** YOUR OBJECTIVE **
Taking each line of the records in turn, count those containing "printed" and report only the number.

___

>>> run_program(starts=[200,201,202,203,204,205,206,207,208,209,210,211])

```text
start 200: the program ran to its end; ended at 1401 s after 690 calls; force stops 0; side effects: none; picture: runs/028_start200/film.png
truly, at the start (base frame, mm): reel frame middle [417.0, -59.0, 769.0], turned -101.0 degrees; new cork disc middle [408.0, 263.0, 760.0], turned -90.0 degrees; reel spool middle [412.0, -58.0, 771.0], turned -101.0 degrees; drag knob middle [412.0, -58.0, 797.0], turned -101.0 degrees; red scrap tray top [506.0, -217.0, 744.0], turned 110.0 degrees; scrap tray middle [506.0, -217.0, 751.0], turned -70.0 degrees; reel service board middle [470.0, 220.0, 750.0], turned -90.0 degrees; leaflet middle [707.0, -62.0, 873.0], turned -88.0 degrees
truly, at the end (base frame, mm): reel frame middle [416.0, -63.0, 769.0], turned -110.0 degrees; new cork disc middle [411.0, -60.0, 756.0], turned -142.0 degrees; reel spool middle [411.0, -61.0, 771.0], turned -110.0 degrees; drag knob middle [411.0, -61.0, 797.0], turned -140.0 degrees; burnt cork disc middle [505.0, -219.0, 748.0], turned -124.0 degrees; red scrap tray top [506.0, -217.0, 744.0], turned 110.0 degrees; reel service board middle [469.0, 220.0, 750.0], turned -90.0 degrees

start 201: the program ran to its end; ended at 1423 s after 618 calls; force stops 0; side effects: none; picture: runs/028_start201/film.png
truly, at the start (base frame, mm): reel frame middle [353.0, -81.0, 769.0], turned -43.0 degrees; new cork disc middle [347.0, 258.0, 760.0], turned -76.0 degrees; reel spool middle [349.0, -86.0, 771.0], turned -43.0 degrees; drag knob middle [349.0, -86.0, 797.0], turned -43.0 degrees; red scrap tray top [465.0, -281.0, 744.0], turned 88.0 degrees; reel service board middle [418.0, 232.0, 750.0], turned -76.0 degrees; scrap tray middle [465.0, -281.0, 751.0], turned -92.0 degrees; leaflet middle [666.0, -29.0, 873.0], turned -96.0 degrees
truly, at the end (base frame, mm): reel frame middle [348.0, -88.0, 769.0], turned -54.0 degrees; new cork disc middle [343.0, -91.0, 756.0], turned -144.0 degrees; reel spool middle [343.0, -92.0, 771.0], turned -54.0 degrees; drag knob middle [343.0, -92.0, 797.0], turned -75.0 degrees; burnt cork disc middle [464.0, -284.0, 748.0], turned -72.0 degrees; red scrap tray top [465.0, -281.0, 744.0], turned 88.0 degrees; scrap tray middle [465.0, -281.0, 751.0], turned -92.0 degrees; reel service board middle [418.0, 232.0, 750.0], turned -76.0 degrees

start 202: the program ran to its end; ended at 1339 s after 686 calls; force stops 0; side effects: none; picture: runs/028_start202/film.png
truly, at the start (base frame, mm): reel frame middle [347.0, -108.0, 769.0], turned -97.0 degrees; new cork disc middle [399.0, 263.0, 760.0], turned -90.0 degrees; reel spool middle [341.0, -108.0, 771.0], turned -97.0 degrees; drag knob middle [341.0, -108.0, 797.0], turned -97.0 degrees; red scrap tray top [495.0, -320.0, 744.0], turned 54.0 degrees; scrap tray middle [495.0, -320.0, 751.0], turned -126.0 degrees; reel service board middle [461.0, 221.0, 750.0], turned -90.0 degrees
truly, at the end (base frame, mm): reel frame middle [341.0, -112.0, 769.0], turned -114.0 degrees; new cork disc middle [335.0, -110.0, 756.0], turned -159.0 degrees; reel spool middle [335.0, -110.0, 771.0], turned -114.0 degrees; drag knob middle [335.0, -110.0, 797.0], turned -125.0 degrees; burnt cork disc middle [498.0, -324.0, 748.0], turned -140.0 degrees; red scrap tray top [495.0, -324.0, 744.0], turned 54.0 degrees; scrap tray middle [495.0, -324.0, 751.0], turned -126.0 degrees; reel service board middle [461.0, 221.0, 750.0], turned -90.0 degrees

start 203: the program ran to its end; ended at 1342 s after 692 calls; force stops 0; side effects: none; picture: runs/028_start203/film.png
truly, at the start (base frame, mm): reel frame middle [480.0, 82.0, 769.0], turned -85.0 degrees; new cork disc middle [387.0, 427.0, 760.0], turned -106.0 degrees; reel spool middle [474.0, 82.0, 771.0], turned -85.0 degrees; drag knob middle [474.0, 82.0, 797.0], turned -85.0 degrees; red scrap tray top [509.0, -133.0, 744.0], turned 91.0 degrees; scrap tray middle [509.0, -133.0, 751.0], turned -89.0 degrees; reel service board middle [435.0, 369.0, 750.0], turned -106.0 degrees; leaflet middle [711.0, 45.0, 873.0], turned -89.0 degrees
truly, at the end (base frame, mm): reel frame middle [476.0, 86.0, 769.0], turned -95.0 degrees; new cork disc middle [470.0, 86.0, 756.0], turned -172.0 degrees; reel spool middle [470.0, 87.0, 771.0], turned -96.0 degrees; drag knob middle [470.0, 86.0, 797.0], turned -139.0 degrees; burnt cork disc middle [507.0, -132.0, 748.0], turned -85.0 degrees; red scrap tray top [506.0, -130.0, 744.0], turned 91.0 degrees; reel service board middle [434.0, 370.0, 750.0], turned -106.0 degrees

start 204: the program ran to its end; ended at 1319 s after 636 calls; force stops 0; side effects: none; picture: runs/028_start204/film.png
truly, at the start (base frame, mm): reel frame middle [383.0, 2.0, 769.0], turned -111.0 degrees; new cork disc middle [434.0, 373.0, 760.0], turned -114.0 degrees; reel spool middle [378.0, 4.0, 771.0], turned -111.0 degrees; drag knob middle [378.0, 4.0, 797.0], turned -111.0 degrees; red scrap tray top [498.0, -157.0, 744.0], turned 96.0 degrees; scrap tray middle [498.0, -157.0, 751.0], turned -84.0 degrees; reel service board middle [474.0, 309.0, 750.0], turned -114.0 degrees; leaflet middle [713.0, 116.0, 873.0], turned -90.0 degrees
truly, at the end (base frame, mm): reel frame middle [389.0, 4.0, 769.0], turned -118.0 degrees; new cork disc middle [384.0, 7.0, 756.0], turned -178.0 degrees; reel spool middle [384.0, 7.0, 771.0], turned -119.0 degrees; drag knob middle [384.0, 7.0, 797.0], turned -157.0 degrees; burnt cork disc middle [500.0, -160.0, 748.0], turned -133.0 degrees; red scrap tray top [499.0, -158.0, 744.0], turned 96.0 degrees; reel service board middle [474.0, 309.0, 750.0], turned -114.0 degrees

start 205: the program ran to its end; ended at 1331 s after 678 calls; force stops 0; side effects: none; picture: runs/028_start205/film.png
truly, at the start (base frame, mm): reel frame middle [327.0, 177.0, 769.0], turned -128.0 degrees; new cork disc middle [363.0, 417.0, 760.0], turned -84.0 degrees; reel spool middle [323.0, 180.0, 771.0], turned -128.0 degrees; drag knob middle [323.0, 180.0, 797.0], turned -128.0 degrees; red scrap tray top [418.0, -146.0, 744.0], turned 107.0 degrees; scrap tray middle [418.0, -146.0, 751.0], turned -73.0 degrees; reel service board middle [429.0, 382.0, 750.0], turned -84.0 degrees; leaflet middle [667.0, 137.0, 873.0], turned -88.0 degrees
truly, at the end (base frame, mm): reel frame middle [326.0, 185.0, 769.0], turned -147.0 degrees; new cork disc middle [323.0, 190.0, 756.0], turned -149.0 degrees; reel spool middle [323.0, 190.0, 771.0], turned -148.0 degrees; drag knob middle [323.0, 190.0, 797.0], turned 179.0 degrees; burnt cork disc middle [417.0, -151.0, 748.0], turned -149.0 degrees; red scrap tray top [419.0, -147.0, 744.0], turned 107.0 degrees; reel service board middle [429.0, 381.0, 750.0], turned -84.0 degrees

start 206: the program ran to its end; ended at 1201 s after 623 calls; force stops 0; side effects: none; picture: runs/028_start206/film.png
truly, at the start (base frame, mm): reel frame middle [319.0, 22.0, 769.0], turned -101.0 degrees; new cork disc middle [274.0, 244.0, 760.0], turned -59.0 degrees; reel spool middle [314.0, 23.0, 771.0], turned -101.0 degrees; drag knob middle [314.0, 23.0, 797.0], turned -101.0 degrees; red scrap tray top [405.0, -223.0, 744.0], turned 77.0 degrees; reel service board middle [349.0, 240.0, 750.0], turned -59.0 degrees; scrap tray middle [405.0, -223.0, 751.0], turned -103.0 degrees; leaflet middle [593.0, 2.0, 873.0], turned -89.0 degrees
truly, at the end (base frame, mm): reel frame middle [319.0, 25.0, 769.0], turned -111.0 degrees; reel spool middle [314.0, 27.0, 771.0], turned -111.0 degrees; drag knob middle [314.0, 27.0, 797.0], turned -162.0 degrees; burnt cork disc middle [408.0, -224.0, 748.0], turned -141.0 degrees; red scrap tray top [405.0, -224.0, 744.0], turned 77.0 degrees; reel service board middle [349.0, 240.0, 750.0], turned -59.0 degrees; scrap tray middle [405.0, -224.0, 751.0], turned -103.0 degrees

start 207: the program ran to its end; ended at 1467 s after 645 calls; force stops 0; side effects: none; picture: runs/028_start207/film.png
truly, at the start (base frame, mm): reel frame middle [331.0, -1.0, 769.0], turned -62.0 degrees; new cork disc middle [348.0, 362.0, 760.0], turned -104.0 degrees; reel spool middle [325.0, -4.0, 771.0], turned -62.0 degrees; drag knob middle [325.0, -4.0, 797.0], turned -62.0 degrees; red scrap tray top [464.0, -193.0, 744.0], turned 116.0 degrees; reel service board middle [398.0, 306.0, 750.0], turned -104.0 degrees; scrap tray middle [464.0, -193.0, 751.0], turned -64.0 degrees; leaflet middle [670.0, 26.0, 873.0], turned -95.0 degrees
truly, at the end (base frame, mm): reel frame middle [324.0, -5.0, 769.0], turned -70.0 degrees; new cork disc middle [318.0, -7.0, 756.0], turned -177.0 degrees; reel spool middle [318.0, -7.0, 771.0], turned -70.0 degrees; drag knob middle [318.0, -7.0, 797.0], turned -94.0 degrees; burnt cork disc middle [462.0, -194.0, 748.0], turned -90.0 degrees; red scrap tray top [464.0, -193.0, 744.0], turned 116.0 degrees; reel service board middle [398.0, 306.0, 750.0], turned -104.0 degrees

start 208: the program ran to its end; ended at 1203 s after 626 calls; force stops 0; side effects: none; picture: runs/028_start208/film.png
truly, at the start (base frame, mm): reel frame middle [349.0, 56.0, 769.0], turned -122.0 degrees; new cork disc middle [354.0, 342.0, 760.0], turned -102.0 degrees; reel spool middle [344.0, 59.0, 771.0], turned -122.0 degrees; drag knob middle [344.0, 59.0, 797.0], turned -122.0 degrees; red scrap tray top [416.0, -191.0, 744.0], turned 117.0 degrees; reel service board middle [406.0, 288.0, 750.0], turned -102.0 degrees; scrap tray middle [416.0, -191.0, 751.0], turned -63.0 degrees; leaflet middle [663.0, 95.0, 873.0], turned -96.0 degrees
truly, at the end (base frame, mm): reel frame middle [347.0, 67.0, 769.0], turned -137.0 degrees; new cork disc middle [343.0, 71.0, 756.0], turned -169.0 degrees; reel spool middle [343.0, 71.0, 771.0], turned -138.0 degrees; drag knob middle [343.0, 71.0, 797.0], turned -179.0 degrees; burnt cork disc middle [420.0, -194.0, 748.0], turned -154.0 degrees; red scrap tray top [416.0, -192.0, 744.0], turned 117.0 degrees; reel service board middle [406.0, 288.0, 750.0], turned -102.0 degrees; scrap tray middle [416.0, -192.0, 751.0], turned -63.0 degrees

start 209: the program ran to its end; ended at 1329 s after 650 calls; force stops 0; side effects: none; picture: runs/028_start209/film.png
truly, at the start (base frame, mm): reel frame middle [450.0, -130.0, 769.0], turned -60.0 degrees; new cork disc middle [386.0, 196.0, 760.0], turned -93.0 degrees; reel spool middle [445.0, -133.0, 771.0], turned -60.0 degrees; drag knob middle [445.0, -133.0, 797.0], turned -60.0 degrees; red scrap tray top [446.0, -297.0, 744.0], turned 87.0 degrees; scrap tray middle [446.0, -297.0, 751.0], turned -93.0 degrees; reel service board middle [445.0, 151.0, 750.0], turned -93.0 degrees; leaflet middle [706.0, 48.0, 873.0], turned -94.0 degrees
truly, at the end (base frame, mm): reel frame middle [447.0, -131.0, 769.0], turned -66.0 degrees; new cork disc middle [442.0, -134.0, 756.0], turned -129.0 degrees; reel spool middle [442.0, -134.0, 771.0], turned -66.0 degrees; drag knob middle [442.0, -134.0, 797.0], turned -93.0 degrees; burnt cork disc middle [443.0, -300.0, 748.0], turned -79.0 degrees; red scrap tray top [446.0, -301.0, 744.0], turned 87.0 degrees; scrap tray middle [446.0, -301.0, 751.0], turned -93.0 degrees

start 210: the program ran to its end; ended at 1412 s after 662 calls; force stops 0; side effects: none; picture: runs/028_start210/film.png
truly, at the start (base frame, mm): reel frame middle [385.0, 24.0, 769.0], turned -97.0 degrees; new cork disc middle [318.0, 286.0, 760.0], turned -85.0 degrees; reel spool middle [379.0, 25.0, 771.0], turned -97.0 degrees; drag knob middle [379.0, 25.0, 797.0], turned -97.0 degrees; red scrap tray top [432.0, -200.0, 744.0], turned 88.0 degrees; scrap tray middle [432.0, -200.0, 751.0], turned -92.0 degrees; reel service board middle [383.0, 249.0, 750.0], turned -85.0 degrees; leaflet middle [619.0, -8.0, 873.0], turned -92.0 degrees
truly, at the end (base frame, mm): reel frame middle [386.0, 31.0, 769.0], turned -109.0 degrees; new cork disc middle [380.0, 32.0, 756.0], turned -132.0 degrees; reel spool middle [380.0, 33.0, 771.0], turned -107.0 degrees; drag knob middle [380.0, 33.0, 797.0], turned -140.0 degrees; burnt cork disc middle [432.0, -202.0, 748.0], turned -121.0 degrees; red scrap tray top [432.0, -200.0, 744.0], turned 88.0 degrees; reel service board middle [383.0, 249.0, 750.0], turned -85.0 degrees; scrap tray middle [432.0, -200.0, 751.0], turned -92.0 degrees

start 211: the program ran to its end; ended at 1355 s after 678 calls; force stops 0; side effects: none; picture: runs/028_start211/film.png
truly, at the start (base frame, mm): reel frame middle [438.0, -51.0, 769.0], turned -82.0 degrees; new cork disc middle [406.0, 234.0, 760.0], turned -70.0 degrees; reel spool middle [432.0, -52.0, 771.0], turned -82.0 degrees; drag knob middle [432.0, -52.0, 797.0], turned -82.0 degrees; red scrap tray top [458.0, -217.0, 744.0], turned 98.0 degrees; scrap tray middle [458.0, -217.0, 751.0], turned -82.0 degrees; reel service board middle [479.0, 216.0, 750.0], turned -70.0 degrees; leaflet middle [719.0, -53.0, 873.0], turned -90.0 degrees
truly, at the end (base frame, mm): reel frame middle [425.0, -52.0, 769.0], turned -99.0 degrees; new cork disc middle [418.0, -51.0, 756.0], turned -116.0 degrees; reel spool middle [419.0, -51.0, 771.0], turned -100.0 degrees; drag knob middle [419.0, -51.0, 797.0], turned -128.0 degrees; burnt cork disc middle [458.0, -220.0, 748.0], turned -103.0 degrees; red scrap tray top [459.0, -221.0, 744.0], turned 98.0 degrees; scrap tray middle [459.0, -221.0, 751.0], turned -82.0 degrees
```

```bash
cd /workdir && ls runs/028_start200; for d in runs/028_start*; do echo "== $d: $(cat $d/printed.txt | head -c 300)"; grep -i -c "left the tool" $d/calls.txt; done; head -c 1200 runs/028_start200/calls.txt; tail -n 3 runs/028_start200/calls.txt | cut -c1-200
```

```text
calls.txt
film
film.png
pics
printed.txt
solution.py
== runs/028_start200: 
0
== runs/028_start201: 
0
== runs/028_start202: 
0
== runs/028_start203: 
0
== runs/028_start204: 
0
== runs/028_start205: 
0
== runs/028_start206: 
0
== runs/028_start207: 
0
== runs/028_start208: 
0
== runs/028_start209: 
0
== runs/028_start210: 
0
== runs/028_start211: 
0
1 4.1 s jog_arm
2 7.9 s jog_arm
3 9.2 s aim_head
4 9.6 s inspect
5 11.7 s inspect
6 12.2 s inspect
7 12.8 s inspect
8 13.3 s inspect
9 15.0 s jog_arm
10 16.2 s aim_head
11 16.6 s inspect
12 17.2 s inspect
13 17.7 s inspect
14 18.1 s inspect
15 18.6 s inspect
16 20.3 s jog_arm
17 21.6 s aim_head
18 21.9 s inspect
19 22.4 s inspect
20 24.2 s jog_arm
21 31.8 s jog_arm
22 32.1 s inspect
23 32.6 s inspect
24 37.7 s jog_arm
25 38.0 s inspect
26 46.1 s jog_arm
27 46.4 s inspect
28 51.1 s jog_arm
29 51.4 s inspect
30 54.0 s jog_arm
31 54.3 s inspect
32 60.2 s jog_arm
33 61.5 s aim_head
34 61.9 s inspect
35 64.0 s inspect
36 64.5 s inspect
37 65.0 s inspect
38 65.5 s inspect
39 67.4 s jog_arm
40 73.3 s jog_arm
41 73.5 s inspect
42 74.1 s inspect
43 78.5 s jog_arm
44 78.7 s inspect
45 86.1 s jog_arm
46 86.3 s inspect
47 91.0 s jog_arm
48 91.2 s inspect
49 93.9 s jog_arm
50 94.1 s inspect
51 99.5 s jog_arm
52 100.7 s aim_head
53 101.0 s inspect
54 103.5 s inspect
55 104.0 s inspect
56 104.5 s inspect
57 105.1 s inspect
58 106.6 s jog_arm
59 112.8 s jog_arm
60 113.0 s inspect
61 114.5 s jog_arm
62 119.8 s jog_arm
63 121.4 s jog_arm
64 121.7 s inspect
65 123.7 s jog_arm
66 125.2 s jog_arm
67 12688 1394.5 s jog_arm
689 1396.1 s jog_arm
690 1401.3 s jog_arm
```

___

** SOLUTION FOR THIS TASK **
2